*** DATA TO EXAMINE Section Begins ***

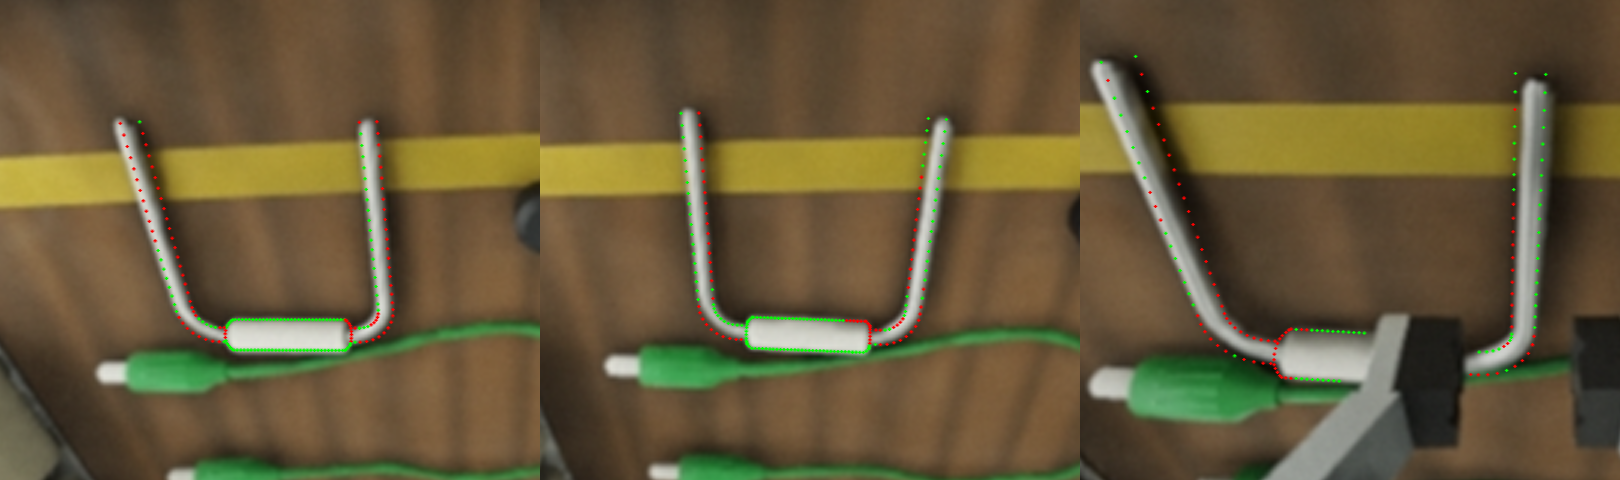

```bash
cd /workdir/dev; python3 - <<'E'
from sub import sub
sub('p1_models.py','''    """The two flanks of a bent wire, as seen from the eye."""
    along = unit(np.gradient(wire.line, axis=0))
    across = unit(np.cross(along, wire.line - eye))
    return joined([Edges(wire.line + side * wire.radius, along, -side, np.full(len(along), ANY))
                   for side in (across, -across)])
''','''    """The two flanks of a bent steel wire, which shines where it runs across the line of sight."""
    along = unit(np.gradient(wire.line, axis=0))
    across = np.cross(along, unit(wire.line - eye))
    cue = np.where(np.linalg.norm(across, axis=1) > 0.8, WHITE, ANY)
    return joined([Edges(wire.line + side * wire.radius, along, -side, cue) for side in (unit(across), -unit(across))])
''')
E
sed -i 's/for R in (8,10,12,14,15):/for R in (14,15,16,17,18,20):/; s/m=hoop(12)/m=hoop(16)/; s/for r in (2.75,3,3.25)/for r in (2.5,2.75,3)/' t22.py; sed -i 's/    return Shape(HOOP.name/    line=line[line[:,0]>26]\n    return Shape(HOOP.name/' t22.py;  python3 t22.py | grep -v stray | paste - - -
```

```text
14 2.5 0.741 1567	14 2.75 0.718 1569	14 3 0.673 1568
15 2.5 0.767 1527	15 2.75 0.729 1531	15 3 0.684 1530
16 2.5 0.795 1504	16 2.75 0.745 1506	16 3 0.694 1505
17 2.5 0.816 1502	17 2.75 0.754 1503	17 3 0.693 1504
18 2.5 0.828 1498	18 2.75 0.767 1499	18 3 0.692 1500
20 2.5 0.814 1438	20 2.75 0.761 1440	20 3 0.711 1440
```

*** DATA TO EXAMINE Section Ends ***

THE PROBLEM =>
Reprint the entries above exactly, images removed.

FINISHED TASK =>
```bash
cd /workdir/dev; python3 - <<'E'
from sub import sub
sub('p1_models.py','''    """The two flanks of a bent wire, as seen from the eye."""
    along = unit(np.gradient(wire.line, axis=0))
    across = unit(np.cross(along, wire.line - eye))
    return joined([Edges(wire.line + side * wire.radius, along, -side, np.full(len(along), ANY))
                   for side in (across, -across)])
''','''    """The two flanks of a bent steel wire, which shines where it runs across the line of sight."""
    along = unit(np.gradient(wire.line, axis=0))
    across = np.cross(along, unit(wire.line - eye))
    cue = np.where(np.linalg.norm(across, axis=1) > 0.8, WHITE, ANY)
    return joined([Edges(wire.line + side * wire.radius, along, -side, cue) for side in (unit(across), -unit(across))])
''')
E
sed -i 's/for R in (8,10,12,14,15):/for R in (14,15,16,17,18,20):/; s/m=hoop(12)/m=hoop(16)/; s/for r in (2.75,3,3.25)/for r in (2.5,2.75,3)/' t22.py; sed -i 's/    return Shape(HOOP.name/    line=line[line[:,0]>26]\n    return Shape(HOOP.name/' t22.py;  python3 t22.py | grep -v stray | paste - - -
```

```text
14 2.5 0.741 1567	14 2.75 0.718 1569	14 3 0.673 1568
15 2.5 0.767 1527	15 2.75 0.729 1531	15 3 0.684 1530
16 2.5 0.795 1504	16 2.75 0.745 1506	16 3 0.694 1505
17 2.5 0.816 1502	17 2.75 0.754 1503	17 3 0.693 1504
18 2.5 0.828 1498	18 2.75 0.767 1499	18 3 0.692 1500
20 2.5 0.814 1438	20 2.75 0.761 1440	20 3 0.711 1440
```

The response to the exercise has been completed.